On the table is the idea of individual contractual arrangements between the European Commission and respective Member States. This approach, which would be similar to working practices imposed on countries that received an EU bail-out, would allow the Commission to impose predetermined targets, country by country. The approach would be a significant dilution of the EU ‘Community-method’, which is based on collective decision-making.

Speaking at the PES Preparatory meeting for Heads of State and Governments ahead of the summit, Stanishev stated that; “The PES Member Parties are committed to ensuring that there is still a strong sense of shared responsibility for the economic well-being of the European Union. The success of any approach must be measured first and foremost in increased employment. We should be very wary of introducing a bilateral approach between the Commission and individual member states. Let us remember that such ‘singling out’ of countries in difficultly, has thus far stalled the EU economic recovery”.
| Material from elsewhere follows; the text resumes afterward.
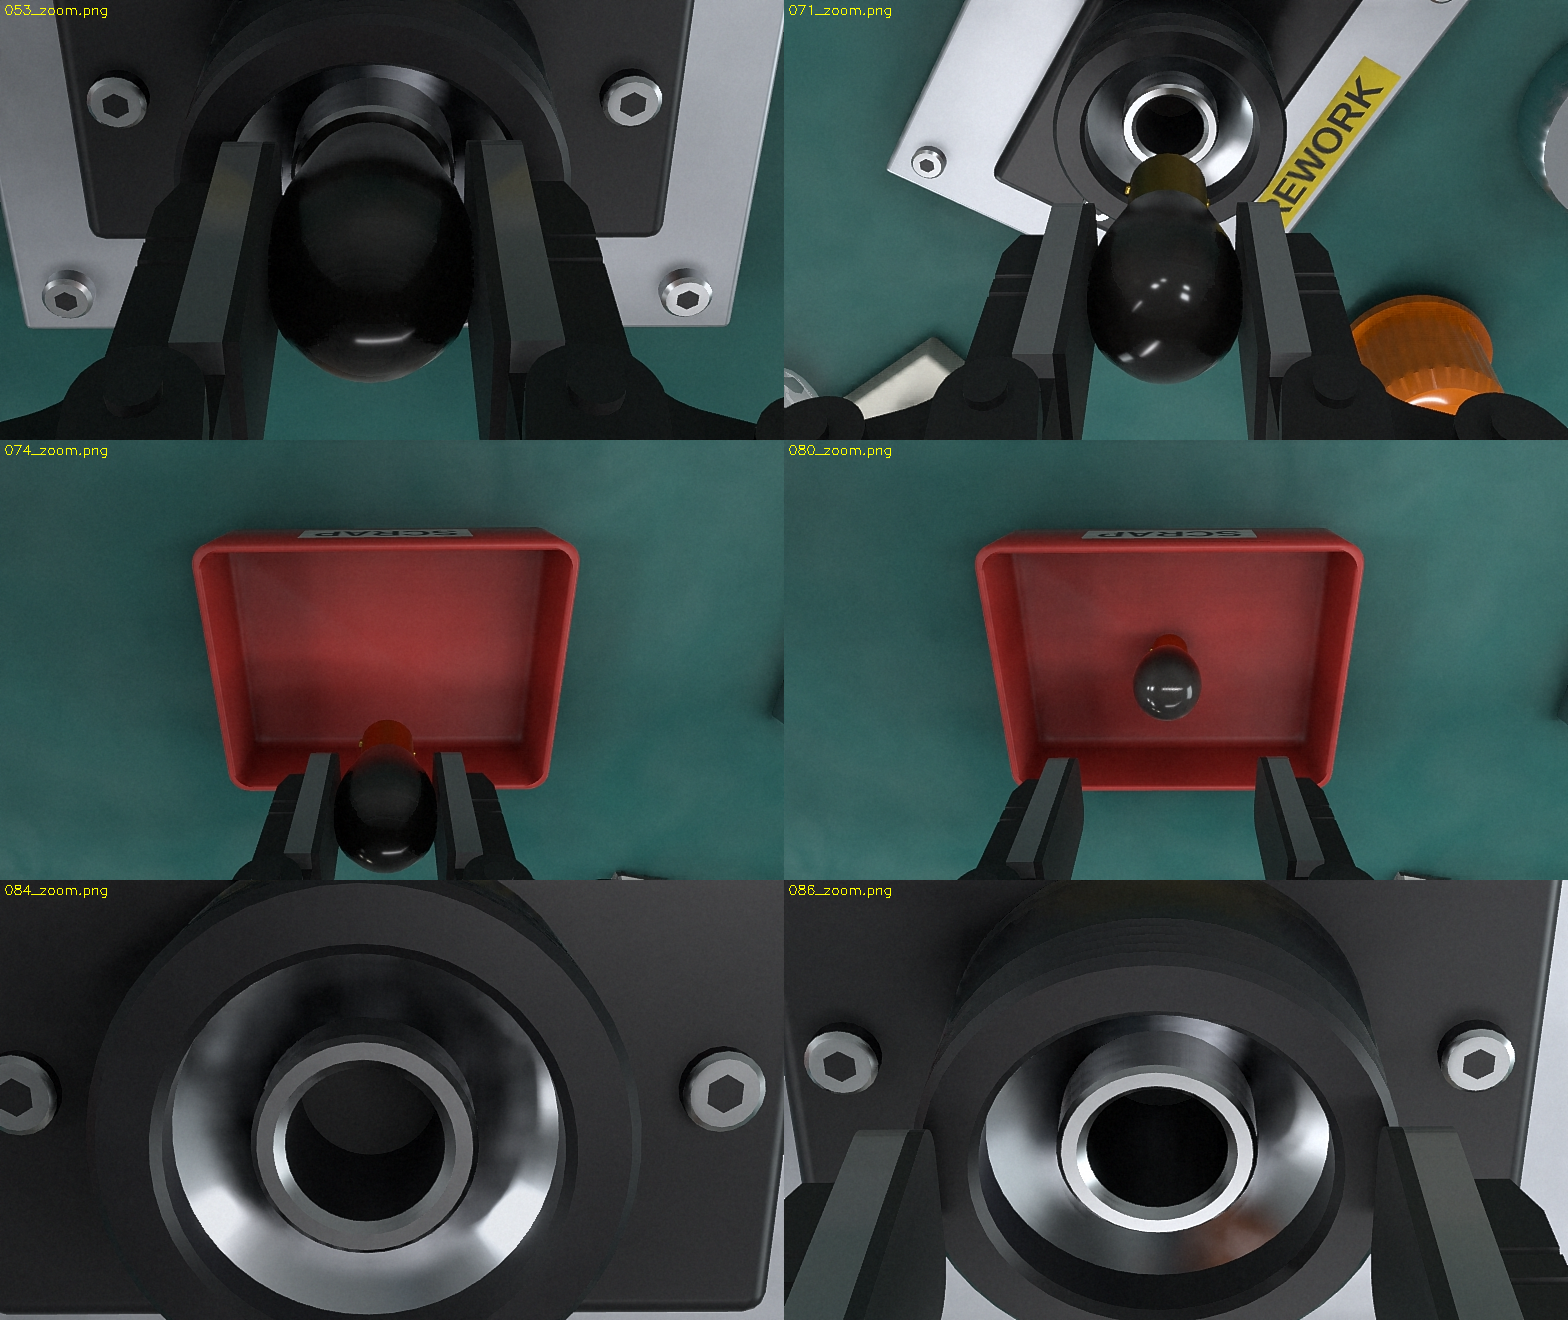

Mr. Stanishev added that; “Our political family will fight hard to ensure that there is a strong solidarity mechanism to balance any economic obligations. This balance is what citizens are looking to us to ensure. When countries are isolated and forced to adhere to conditions that are harsher than their neighbours, it is the people who have to deal with the economic fallout. Such an approach will only increase frustration”.

PES leaders have also expressed serious concerns that the ‘Social Scoreboard’ - a mechanism by which any agreements should be assessed on social policy implications – has been seriously downgraded.